17 Name: Secret Admirer : 2010-01-22 06:59 ID:aEv8S2cL

>>13
It's this one mate: http://xkcd.com/642/

18 Name: Secret Admirer : 2010-01-22 07:01 ID:aEv8S2cL

19 Name: Aging Otaku : 2010-01-22 18:11 ID:D3rYu68z

>>17

That is very definitely what it seems like, as opposed to the 558 comic which really had no bearing on the conversation.

I do have a number of friends from the anime club who are aged 13-17 (plus older members also), and they know that I am not a creeper or pedo. Hell, one of the younger ones step-father at first had the idea of why is this older guy hanging around with all these kids. It has nothing to do with romance or physical attraction. We share a common interest, Anime, Cosplay, and gaming.

The most recent time I saw the one girls step-father, he said he wanted to talk to me in private. He told me he knows I am there because I enjoy the hobby, and not to try to pick up kiddies or anything like that. And he had also asked me to keep an eye on his 2 step daughters (Ages 14 and 16), because I am a responsible adult.

Just because I am an adult, it doesn't mean I should be excluded from what I enjoy. And most of the club members agree. It was one of the first groups of people that when I first met them and joined the group, that I was accepted for who I am, as I am. Not having to pretend to be someone else or act differently. Not having to pretend not to be a nerd/geek, or to say I like the same things (like sports, when I really have no interest in most) just to try to fit-in. That is what I really liked about joining the club.

This is the first girl in the club that I even have felt any kind of feelings for besides just wanting to be friends. I am wondering if even though I didn't say it, but as it seemed as she felt it also, that she is being cautious.

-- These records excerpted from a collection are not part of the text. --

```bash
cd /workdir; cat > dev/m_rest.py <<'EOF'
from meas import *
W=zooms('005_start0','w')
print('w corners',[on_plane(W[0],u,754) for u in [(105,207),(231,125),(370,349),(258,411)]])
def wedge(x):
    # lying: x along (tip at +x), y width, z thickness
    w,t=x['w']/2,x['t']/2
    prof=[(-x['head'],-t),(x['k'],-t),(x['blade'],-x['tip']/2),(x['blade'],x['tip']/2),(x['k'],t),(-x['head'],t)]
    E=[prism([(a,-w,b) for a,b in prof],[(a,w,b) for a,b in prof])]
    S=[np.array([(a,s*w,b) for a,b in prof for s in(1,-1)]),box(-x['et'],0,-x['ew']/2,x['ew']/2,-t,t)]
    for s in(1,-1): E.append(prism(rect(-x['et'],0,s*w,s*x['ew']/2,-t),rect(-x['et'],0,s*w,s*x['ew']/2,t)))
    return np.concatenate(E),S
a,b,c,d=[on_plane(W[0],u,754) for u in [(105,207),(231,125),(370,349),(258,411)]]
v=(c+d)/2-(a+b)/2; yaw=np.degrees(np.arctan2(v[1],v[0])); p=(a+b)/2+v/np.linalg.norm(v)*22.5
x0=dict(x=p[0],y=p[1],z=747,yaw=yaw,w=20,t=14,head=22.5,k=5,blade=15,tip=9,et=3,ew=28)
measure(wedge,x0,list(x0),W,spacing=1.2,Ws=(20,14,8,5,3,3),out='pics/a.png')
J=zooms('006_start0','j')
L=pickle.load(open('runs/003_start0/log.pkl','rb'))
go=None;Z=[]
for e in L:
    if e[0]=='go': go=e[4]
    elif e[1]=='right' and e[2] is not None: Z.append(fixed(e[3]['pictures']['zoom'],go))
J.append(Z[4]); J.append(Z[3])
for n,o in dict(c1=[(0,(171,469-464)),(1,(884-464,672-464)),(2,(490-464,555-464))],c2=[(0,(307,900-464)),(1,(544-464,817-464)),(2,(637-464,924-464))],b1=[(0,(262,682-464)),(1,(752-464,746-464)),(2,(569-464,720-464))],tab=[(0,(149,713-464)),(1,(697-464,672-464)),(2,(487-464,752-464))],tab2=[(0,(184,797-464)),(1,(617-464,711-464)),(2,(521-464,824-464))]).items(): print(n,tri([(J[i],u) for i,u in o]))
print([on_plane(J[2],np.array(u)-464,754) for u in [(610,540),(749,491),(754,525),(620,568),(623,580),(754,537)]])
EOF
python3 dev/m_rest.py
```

The way I look at it though, if something does happen and we connect on that level, then we do, but I am not going to try to push for that. What I am going to push for is at least a friendship, then if something develops after that, then it does. But if at the convention in DC we happen to connect, then what will happen will happen.

I appreciate all the feedback, and it is helping me put things into perspective.